His last trick was a pass at the steel stack of the refining plant beyond the metalworks—a tall column topped by a flame which consumed waste gases and sent a horizontal smoke-trail of its own across the city. Not realizing that the blaze was self-illumined, Kit tried to extinguish it with his prop-wash much in the same way he had once diverted buzz bombs from their courses.

But after three passes at the flame he gave up and left both the stack and the plant foreman burning.

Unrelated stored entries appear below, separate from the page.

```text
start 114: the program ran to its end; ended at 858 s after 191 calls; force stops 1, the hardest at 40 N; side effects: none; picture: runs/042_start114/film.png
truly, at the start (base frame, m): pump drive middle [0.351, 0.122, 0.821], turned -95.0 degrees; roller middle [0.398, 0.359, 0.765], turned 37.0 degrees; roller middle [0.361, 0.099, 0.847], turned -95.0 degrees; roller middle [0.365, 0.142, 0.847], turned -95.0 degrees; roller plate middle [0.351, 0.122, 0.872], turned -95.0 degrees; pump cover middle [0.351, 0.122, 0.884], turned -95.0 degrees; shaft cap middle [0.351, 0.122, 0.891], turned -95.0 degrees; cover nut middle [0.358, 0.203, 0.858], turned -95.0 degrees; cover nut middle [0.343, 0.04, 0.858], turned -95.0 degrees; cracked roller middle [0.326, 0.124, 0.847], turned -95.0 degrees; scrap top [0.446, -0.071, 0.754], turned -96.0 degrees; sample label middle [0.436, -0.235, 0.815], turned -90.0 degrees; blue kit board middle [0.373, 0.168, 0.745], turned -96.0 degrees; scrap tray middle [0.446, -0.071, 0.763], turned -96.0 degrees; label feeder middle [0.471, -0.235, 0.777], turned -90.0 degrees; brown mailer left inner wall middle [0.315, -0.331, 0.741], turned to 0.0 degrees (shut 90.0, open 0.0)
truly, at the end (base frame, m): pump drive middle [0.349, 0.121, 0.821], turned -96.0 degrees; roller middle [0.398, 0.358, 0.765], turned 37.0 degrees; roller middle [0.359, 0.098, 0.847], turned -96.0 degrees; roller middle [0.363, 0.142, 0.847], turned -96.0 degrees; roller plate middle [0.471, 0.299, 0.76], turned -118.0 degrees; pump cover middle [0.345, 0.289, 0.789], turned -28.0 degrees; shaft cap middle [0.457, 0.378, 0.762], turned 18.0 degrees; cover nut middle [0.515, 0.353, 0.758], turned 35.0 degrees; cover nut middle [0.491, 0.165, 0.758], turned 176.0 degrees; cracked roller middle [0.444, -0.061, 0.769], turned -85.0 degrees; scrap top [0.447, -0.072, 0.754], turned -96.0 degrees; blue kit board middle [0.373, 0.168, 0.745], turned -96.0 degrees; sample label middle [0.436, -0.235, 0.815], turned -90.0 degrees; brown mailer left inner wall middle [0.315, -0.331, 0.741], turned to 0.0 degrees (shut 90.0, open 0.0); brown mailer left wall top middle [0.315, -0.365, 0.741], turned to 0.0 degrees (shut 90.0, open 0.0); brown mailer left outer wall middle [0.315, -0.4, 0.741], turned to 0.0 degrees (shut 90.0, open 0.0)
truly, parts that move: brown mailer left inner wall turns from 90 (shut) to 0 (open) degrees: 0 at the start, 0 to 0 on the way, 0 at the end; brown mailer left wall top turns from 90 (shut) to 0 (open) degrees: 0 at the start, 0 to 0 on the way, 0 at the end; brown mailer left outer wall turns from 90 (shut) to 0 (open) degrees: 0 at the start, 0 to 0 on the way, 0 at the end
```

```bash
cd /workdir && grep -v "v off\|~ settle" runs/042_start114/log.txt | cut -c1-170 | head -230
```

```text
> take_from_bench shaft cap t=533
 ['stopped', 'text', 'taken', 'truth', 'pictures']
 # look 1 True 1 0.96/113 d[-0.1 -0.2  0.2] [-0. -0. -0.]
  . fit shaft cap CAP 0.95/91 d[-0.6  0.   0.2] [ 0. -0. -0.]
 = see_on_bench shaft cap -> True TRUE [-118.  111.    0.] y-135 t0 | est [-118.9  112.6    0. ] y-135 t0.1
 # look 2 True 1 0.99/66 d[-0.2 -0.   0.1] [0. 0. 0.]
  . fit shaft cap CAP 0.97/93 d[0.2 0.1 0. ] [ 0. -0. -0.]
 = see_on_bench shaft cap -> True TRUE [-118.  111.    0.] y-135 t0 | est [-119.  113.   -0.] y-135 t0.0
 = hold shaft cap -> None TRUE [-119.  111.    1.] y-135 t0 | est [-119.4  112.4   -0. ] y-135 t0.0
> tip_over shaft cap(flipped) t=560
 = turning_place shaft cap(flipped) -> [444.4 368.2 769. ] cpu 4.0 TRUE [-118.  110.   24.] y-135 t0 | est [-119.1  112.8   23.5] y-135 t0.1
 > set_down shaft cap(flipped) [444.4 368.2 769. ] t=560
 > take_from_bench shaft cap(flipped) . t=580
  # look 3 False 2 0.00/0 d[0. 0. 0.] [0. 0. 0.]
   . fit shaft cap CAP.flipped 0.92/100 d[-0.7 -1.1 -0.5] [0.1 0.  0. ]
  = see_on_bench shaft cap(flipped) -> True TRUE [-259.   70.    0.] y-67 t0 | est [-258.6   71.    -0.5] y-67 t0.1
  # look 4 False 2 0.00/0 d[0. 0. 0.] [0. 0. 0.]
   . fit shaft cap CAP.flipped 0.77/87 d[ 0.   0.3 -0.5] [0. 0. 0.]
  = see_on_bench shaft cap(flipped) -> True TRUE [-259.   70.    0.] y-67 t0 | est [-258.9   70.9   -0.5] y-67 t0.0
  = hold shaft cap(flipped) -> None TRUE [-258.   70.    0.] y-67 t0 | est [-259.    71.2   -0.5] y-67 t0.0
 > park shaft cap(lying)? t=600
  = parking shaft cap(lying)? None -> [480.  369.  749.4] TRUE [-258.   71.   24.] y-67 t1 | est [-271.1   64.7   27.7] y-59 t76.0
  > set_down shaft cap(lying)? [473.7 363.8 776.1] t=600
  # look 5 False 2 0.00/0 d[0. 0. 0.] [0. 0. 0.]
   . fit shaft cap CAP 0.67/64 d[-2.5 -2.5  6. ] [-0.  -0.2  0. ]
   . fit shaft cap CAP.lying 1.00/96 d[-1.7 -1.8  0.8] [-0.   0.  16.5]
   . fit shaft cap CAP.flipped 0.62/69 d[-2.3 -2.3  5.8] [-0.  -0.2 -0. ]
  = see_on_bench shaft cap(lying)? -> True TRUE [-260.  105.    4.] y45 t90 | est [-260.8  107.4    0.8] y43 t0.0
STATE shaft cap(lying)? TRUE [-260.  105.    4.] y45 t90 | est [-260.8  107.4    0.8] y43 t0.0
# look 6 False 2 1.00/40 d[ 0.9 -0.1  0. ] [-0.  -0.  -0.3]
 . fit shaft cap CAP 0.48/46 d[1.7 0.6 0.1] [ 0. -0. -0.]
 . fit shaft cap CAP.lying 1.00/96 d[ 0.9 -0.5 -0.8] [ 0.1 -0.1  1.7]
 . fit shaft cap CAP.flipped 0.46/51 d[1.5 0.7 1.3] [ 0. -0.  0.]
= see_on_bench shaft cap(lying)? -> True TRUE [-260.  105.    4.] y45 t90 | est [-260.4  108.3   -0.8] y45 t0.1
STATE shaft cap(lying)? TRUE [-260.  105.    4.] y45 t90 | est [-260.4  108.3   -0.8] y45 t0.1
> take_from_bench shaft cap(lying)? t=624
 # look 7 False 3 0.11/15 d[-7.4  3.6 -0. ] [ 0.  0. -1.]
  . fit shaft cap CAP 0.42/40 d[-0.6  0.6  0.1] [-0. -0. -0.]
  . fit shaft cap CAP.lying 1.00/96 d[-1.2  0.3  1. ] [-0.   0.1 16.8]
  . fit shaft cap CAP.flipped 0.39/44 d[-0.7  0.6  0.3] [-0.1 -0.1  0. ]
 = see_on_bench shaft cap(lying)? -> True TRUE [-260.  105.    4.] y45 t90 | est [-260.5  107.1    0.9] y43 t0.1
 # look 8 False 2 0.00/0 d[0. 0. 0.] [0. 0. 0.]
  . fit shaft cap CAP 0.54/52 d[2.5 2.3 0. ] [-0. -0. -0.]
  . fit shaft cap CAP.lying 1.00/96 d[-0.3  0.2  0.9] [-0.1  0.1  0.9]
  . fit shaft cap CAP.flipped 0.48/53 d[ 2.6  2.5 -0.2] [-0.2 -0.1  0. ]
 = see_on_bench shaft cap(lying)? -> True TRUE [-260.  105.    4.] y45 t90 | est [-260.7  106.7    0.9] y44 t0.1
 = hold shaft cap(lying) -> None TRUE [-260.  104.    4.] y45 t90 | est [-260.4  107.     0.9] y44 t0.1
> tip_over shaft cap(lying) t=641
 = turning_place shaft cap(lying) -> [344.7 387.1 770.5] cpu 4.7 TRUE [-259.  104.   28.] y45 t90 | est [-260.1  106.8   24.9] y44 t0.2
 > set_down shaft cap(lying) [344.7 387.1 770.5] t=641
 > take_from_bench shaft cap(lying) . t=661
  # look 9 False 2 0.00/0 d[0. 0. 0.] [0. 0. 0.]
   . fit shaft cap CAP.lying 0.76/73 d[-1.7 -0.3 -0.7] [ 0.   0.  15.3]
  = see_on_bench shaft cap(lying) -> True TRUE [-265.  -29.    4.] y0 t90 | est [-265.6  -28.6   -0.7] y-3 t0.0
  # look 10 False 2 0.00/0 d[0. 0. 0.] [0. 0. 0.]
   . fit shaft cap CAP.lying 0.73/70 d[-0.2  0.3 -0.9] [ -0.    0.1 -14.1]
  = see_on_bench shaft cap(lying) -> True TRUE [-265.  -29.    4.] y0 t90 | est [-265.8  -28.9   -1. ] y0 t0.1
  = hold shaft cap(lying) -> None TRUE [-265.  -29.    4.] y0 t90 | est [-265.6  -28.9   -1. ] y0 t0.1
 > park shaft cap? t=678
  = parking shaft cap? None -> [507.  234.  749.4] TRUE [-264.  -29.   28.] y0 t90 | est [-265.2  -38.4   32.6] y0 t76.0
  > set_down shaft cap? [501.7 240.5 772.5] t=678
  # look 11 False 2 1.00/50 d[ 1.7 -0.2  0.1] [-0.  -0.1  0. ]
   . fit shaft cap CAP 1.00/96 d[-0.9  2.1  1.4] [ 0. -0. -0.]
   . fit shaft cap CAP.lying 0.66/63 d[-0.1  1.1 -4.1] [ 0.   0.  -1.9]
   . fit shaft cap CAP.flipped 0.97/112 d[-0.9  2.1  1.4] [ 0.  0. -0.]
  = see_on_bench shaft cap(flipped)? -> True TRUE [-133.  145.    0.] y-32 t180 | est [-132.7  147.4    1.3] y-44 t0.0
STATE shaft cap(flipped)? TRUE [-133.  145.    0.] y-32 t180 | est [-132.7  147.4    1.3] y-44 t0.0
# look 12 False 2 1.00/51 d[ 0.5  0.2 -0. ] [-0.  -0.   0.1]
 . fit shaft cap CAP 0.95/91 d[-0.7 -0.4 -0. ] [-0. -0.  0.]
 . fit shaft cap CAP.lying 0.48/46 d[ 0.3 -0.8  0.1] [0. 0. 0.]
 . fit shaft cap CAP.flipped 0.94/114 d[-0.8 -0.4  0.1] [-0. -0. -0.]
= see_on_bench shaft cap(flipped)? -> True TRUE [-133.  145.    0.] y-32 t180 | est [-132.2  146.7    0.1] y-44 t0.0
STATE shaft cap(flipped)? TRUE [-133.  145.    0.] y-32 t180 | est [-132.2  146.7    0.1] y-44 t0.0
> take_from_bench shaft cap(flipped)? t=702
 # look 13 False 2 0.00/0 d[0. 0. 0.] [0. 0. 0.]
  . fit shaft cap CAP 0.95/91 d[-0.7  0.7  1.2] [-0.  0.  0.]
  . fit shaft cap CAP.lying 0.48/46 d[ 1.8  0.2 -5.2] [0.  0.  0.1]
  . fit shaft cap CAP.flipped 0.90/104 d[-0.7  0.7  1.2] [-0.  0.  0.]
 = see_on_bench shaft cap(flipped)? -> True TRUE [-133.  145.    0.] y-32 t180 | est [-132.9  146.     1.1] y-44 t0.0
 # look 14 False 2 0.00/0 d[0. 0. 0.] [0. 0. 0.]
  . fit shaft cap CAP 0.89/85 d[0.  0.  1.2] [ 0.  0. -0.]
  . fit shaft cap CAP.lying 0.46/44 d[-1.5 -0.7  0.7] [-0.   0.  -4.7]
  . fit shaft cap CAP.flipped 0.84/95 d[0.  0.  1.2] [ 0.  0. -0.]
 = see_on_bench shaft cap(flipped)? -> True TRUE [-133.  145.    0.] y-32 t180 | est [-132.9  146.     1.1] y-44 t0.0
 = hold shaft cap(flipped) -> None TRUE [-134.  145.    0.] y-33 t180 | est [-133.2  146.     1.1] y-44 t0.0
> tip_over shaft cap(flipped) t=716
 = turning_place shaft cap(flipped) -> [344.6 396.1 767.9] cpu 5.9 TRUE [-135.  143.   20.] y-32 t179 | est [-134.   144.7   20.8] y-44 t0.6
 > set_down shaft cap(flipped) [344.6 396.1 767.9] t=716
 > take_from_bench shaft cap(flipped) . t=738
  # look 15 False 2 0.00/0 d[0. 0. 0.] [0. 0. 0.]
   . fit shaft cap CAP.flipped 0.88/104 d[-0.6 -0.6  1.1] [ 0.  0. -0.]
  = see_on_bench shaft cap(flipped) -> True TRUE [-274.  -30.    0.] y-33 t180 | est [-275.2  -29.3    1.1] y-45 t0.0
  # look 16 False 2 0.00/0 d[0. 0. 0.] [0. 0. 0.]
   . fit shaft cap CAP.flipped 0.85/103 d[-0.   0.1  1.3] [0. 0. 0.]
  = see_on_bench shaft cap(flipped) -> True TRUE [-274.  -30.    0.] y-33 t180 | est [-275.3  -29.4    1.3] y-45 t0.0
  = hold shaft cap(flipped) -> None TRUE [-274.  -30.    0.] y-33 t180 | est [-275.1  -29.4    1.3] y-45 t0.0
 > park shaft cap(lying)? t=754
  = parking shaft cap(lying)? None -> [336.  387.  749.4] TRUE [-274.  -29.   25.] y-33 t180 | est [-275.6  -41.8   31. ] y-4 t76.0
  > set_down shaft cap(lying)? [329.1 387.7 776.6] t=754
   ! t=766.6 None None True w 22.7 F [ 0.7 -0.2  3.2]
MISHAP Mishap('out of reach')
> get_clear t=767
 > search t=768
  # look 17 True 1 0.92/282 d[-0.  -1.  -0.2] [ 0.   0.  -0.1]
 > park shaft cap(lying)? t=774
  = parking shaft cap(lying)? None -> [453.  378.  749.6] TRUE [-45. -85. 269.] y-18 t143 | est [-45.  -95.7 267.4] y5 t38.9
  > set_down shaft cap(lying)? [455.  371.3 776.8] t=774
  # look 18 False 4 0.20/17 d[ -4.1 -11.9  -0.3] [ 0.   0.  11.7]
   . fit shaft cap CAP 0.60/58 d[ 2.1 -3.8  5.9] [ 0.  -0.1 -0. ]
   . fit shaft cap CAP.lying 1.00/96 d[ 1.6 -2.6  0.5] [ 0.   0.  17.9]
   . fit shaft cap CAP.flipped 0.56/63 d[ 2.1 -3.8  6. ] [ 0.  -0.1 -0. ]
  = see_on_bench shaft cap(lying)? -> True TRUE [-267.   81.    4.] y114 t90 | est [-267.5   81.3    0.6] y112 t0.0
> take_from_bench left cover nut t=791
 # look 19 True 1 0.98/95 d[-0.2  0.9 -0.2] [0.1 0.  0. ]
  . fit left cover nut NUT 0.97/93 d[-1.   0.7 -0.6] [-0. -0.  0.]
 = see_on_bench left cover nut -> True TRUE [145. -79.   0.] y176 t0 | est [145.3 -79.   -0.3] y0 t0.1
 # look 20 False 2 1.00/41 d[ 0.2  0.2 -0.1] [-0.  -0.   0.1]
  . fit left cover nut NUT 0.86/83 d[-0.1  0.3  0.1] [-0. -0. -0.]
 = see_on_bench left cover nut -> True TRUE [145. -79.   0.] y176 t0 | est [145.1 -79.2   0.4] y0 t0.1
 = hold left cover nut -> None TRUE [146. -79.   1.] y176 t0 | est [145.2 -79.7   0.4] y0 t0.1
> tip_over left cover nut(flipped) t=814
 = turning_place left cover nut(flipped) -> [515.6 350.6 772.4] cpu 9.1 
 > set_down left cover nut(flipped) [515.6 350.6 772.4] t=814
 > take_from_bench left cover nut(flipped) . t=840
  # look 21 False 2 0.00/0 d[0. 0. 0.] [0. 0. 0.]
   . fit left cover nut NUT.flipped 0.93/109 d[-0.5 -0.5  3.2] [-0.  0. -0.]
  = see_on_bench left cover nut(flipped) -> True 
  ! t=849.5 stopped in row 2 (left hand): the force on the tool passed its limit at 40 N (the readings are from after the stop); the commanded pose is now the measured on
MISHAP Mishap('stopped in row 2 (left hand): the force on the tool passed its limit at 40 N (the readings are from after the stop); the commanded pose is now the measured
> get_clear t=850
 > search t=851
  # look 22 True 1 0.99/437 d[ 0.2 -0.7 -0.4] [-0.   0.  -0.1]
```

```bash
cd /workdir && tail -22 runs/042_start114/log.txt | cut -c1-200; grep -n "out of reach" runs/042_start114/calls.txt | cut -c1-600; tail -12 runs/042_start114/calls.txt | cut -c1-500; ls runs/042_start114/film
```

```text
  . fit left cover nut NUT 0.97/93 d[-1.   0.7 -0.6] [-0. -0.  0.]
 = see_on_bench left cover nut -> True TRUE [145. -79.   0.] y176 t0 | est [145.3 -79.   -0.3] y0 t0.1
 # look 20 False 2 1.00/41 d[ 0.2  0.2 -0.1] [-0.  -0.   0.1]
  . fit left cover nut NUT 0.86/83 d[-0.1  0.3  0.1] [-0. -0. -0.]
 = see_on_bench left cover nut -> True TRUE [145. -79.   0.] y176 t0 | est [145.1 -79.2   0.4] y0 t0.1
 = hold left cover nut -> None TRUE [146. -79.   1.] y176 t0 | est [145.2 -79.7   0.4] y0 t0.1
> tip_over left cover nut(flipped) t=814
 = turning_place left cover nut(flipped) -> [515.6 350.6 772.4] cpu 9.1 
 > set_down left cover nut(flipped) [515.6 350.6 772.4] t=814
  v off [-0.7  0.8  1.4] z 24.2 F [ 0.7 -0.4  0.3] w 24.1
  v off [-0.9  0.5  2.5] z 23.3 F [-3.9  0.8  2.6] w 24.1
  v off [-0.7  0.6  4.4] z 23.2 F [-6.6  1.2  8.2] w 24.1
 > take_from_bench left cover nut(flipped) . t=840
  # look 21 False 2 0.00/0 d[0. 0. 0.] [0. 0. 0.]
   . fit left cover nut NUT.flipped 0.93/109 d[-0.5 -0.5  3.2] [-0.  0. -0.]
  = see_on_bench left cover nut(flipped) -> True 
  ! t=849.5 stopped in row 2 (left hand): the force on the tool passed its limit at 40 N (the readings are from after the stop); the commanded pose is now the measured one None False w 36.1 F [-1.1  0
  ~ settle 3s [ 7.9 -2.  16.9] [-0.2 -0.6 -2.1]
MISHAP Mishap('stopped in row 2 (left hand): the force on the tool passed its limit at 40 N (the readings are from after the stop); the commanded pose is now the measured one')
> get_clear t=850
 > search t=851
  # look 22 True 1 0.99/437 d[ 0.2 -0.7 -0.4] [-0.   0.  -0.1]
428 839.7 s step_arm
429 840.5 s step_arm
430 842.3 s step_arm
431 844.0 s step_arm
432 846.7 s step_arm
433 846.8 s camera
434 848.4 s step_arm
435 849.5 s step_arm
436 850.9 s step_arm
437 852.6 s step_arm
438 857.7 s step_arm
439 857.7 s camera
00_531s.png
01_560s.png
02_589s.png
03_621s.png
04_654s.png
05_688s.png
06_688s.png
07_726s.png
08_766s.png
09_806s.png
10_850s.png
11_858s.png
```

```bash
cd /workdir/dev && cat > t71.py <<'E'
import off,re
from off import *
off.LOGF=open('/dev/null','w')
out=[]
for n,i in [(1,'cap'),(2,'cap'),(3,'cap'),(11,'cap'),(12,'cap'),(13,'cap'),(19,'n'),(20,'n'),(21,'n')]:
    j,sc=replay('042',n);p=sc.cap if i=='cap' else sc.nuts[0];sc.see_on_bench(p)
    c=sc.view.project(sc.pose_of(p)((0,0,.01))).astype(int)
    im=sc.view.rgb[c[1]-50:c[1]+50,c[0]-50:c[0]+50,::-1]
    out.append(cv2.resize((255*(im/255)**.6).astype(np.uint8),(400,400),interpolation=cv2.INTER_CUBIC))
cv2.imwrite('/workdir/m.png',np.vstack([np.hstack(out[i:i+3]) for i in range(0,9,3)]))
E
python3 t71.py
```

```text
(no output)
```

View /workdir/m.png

He drove back to town, played brilliantly for an hour and a half at squash with Freddie Perkman, took assorted baths and then, in a terry-cloth robe, went out in the solarium of the River City A.C. for his massage. The glass-enclosed summit of the skyscraper building furnished a three hundred-and-sixty-degree view of the cities, obstructed only here and there by the few taller structures. Kit, having just had an even better view from the air, didn’t even glance through the enormous windows of the square-sided roof garden. He lay down on a table and submitted to the attentions of the masseur, who had greeted him with, “Glad to see you in the club.”

“Had to come back, Taps; getting fat.”

“Taps” Flaugherty, accustomed to the truly overweight bodies of River City’s well-to-do, grinned at the near-perfect specimen on the table. “Can’t see an ounce, Mr. Sloan.”

“The scales can,” Kit grunted.

An hour and a quarter later, the red Jaguar took him home. At eight, precisely, he sat opposite his mother in the shadowy dining room of the Sloan mansion, gustily spooning soup.

“Have a good day, son?”

“Passable.”

“Any plans for the evening?”

“Thought I’d pick up Lenore Bailey “

That suited Mrs. Sloan for an opening. Her eyes fastened briefly on her hungry son and moved thoughtfully into the distances of the formal room where the gold rims of place plates gleamed from china racks, and cabinets of cut glass sparkled dully.

“You’ve seen a lot of the Bailey girl, lately.”

“Yeah.”

“Does that mean anything, Kit?”

He smiled at his mother. “Ask Lenore.”

She passed that up with a gesture that was partly disdainful and partly indulgent. She thought, with pride, that the Sloan men had always possessed a way with women. She was able to feel pride, not rancor, now that her husband was occupying a plot in Shadyknoll, with a thirty-foot obelisk to mark the grave of a great industrialist, banker and rakehell. Her son’s

“conquests,” as she thought them (though he rarely found himself obliged to use aggression), did not in her opinion belong in the same category as her late husband’s “vices.” There was the mitigating fact that Kittridge was an “irresistible young man”; her spouse had been an “old fool”; there was a further alleviating circumstance in the fact that morals, amongst smart young people, had changed. In sum, there was (though she did not admit it) the fact that her husband’s perennial blonde had driven Minerva half mad with jealous fury, while she found herself taking in her son’s amours an almost masculine and quasi-participatory interest.

“You in love with Lenore?”

“Hell, Muzz. I love ’em all—if they’re pretty. If they’re as pretty as she, I love double.”

“She’s an interesting girl.”

“How do you know?” he inquired with ample suspicion, and he said in the same breath,

“This is good soup.”

“You better not have any more. There’s roast beef—Yorkshire pudding—I knew you’d be famished.”